В свой следующий, уже без соавторства с директором, путеводитель 1947 г. Гордин внес фрагмент, навеянный, как нам показалось, прочитанными им перед войной записями Варвары Васильевны: «Велик был интерес к "пушкинскому уголку" среди передового русского общества. Сюда приезжали и работали здесь многие известные писатели, художники, ученые. Летом 1914 г. Михайловское посетила группа артистов Московского Художественного театра. Однако полное отсутствие государственной заботы о пушкинских памятниках и недоступность широким народным массам обрекали их на жалкое существование, чрезвычайно ограничивали их значение» [17, с. 9].
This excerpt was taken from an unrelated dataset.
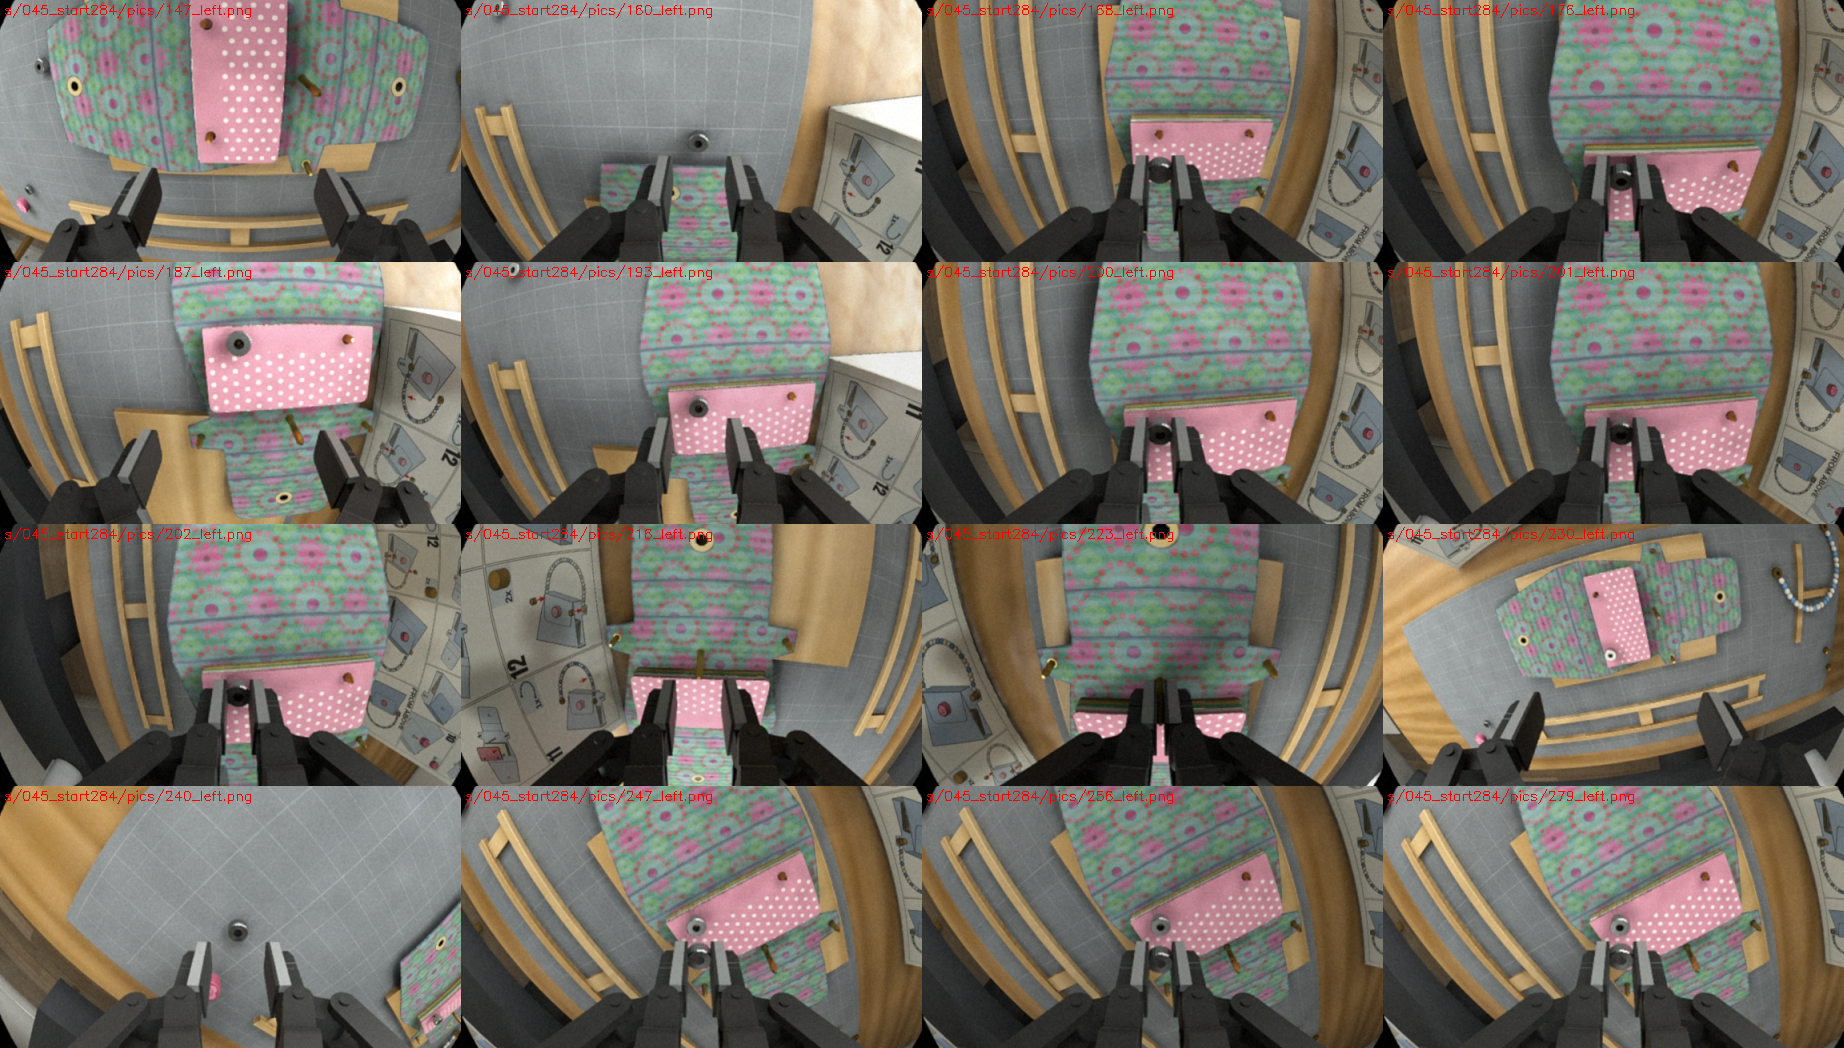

«Известные писатели, художники, ученые» — обо всех них упоминала Тимофеева: философ Н. О. Лосский, вел.кн. Мария Павловна (младшая), журналистка М. А. Новикова-Каллаш, граф П. С. Шереметев, автор книги «Опочка и Опочецкий уезд» Л. И. Софийский, художник В. В. Мешков. Особенно подробно и ярко описан у нее приезд в Михайловское в мае 1914 г. «московских художественников»23: О. Л. Книппер-Чеховой, Н. О. Массалитинова В. Л. Мчеделова, К. К. Алексеевой-Станиславской [39, л. 99-106].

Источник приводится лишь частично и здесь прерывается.